Salt Point State Park and Kruse Rhododendron State Reserve
Salt Point offers access to sandy beach coves, steep bluffs, sandstone cliffs, and coastal marshes on the Sonoma Coast. Ranger-led hikes at Salt Point can explore plant adaptation, tide pools, geology, local history, ecology, or marine biology. School groups can come for a single ranger hike on a day trip or camp overnight and take part in two hikes. Kruse Rhododendron State Reserve is adjacent to Salt Point and features five miles of trails that wind through acres of rhododendron, ferns, second-growth redwood, Douglas fir, and tan oak. The reserve’s vegetation is a beautiful example of the regeneration that follows a forest fire. Interpretive programs are not available for Kruse Rhododendron but groups can enjoy a self-guided visit.
San Francisco Bay Model Visitors Center
The three-dimensional, hydraulic model of the San Francisco Bay and Delta areas simulates the Bay’s tides, currents, and river inflows. More than 1.5 acres in size, the model covers the area from the Pacific Ocean to Sacramento and Stockton, including the San Francisco, San Pablo, and Suisun Bays, and a portion of the San Joaquin Delta. K-12 educational programs are 90 minutes long and focus on geography, geology, tide cycle, water cycle, the food chain, and map scale. Visitors can also take a self-guided or audio tour, explore interactive exhibits, or visit the dock where the Army Corps of Engineers’ survey and navigational hazard collection vessels are tied up. The visitors center includes interactive exhibits about estuaries, diverse wildlife habitats, geography, hydrology, navigation, and the US Army Corps of Engineers. The visitor center’s education department has a large collection of videos available for use at the model. Teacher orientation workshops include pre-visit classroom activities, videos supporting curriculum, and teacher’s guide.
Slide Ranch
This working farm on the Marin coast offers students the chance to learn more about agriculture, appreciate farming and farmland, enjoy a natural setting, and understand more about conservation of natural resources. Curriculum and activities are customized for each group and are founded upon respect for animals, plants, the earth, and each other. Groups can milk a goat, meet sheep, visit the chicken coop to collect eggs, feed the chickens, observe the turkeys or ducks, discover worms in the worm compost, watch bees at work in the observation bee hive, visit the organic garden, plant seeds to take home, sift compost, harvest, muck out the chicken coop, dig a garden bed, make bread and cheese, card and spin sheep wool, make recycled paper, weave baskets, or create mobiles from found objects on the beach. In addition to experiencing farm life, school groups can also explore miles of coastal trails and tide pools. Overnight programs include two days of farm and wilderness exploration, farm chores, a campfire, and night-hike. Participants sleep in tents at a rustic campsite.

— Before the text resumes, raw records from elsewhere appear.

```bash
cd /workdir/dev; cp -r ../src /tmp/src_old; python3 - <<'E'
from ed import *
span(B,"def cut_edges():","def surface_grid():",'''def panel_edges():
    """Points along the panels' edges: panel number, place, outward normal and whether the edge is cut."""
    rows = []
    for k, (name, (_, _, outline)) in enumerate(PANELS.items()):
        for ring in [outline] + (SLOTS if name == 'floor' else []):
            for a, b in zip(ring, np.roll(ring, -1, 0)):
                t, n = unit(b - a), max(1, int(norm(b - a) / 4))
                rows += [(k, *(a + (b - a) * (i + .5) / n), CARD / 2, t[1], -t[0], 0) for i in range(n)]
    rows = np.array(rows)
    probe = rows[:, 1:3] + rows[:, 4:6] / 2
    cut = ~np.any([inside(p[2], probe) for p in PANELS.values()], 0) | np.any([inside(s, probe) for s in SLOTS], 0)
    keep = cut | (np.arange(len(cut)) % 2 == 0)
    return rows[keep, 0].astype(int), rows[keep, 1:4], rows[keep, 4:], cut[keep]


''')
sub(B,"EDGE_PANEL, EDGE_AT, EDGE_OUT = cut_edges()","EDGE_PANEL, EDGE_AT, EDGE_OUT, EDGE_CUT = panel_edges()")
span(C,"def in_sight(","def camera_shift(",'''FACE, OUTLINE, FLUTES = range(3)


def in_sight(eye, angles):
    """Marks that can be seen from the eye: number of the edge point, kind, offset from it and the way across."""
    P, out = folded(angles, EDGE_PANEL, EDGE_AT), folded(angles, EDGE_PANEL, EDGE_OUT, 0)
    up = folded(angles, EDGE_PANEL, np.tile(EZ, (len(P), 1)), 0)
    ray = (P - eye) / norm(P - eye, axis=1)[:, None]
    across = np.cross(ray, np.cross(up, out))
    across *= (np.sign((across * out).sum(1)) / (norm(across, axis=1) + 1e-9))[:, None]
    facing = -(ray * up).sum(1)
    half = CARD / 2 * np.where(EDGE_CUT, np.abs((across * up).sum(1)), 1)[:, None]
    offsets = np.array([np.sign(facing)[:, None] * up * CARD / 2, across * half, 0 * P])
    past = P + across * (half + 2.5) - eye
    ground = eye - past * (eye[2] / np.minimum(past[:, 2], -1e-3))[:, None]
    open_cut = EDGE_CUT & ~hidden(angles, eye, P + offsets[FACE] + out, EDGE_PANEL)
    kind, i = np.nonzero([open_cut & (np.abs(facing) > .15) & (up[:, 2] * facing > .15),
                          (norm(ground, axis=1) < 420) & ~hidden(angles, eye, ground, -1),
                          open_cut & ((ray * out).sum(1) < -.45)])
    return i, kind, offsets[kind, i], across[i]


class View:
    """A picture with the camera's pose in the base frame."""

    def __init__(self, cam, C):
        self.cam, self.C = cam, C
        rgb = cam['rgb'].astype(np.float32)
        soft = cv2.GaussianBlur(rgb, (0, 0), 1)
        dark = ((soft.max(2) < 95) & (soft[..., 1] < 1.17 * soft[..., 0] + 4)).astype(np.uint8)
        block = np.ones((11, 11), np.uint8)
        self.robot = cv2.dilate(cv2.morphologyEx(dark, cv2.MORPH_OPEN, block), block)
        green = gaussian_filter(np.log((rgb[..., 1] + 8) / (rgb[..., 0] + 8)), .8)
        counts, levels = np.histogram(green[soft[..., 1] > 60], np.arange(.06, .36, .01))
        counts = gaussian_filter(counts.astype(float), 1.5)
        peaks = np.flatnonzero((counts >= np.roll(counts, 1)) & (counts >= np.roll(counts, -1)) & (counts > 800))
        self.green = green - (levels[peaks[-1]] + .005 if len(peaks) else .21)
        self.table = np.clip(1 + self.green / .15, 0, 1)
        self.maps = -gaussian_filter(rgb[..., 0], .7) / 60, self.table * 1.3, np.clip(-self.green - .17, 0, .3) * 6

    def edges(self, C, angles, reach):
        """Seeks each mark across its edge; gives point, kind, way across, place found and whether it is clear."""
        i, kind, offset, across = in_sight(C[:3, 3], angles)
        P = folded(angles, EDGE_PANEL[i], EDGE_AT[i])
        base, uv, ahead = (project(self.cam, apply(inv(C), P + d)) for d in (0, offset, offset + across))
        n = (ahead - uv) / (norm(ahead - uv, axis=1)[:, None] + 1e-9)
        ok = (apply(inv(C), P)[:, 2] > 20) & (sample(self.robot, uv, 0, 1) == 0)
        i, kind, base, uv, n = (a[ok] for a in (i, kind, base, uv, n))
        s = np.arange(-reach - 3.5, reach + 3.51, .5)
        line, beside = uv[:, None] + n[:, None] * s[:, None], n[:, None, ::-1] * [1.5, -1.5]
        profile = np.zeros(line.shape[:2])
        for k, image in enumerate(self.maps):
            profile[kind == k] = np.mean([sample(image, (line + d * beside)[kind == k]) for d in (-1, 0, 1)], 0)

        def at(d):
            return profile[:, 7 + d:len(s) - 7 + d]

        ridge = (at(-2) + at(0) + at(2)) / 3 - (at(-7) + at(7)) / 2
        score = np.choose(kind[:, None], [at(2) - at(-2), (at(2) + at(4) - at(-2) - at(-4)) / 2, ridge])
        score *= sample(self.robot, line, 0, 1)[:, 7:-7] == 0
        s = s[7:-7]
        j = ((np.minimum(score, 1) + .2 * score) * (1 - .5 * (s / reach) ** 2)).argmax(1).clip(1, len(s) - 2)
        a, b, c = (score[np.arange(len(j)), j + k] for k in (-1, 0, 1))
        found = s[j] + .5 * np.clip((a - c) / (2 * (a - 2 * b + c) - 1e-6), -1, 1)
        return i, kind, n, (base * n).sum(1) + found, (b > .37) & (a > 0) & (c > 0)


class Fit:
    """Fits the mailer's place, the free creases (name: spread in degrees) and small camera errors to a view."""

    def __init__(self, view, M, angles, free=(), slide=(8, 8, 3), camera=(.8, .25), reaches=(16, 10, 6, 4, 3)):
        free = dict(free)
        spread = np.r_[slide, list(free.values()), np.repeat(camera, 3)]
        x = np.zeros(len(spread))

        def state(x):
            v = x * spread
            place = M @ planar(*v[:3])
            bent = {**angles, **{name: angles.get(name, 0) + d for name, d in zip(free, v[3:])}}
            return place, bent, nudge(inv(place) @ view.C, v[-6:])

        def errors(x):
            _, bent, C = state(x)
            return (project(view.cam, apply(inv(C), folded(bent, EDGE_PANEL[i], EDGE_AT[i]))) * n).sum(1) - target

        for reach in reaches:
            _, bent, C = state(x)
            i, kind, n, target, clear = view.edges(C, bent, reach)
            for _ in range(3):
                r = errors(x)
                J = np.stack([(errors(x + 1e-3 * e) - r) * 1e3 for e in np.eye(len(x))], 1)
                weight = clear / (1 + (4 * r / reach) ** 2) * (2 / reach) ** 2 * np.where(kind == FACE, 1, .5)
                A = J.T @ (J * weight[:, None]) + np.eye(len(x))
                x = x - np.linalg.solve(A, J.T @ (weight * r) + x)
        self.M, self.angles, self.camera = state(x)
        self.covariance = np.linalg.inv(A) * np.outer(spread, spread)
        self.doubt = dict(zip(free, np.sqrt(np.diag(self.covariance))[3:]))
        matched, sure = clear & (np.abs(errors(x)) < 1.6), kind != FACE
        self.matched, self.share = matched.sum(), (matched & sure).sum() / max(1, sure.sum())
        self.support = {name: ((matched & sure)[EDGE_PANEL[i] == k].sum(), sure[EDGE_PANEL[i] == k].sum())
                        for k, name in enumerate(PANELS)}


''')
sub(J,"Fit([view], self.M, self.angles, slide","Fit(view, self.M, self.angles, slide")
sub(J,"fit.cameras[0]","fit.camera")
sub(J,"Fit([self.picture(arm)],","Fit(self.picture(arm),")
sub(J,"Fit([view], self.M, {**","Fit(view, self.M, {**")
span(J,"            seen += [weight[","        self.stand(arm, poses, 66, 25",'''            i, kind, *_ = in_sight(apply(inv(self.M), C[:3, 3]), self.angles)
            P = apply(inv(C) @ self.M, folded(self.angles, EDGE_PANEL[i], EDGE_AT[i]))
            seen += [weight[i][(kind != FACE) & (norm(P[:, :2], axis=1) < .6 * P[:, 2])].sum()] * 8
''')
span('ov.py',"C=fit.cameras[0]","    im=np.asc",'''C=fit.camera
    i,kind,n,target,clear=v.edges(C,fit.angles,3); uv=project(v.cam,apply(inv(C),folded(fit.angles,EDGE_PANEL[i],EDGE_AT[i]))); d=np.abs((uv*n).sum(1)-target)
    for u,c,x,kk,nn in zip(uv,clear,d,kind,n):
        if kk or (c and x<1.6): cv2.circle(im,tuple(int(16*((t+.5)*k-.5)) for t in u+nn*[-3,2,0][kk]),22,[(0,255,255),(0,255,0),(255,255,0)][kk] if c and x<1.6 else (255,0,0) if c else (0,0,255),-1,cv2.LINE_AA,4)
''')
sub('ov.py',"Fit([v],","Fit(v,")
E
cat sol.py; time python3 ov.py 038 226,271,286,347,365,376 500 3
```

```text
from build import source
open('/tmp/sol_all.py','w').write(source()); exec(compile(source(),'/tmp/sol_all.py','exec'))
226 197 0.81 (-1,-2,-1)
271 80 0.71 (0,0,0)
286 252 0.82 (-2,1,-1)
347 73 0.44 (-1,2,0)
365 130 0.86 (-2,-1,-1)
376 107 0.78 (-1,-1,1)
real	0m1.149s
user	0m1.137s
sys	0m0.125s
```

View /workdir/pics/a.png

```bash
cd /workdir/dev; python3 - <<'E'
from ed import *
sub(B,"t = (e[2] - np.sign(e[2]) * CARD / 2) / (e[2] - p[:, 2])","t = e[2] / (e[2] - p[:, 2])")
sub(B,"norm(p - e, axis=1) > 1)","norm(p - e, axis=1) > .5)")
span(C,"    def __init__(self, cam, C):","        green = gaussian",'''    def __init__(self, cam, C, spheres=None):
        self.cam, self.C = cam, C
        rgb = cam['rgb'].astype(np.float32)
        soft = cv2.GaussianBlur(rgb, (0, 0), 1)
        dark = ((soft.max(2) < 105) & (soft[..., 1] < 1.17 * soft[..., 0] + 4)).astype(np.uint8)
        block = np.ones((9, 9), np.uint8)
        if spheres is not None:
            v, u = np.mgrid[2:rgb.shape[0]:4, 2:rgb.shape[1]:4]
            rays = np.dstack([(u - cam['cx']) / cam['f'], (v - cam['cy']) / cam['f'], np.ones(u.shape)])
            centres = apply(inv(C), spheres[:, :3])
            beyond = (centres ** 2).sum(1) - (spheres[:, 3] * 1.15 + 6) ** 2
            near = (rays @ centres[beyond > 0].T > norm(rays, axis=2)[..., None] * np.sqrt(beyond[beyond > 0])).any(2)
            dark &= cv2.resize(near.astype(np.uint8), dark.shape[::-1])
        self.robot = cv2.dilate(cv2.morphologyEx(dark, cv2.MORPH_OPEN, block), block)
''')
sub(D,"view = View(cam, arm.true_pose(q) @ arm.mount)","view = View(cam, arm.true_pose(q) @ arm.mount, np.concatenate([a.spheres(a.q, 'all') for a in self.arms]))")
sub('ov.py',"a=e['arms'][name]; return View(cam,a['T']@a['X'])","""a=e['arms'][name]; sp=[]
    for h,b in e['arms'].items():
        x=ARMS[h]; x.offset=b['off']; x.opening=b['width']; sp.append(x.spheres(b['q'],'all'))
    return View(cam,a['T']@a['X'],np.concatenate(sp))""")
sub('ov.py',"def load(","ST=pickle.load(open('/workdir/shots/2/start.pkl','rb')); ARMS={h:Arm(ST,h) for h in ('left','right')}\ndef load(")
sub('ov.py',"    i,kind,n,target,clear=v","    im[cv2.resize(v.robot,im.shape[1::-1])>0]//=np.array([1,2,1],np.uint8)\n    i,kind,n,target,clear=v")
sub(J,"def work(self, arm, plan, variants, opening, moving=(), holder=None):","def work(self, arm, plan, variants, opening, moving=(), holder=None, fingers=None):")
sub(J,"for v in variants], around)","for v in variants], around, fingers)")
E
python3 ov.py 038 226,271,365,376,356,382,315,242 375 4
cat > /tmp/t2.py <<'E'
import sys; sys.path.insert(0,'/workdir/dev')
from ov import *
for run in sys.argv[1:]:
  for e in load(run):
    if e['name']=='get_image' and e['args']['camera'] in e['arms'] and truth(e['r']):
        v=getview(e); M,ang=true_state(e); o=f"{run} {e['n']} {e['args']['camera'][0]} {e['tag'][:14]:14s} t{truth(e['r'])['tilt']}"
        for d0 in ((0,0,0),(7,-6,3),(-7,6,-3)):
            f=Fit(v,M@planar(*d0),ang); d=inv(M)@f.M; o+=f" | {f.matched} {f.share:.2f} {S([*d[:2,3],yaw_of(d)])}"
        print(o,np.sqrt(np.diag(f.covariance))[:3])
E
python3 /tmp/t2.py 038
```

Stewards of the Coast and Redwoods
Students explore tide pool ecology first hand with help from docent volunteers from the Stewards of the Coast and Redwoods. Docents visit the classroom to prepare students for their field experience and provide a curriculum guide, slide show, and videos that support the program. After classroom visits and preparation, students visit tide pools along the Sonoma Coast. The program is designed for grades 3-8.
Sugarloaf Ridge State Park
Located near Kenwood, the park follows Sonoma Creek through gorges, across the meadow floor, beneath scenic rock outcroppings, and through the surrounding redwoods and ferns. Ranger-led programs explore the nature and history of the area.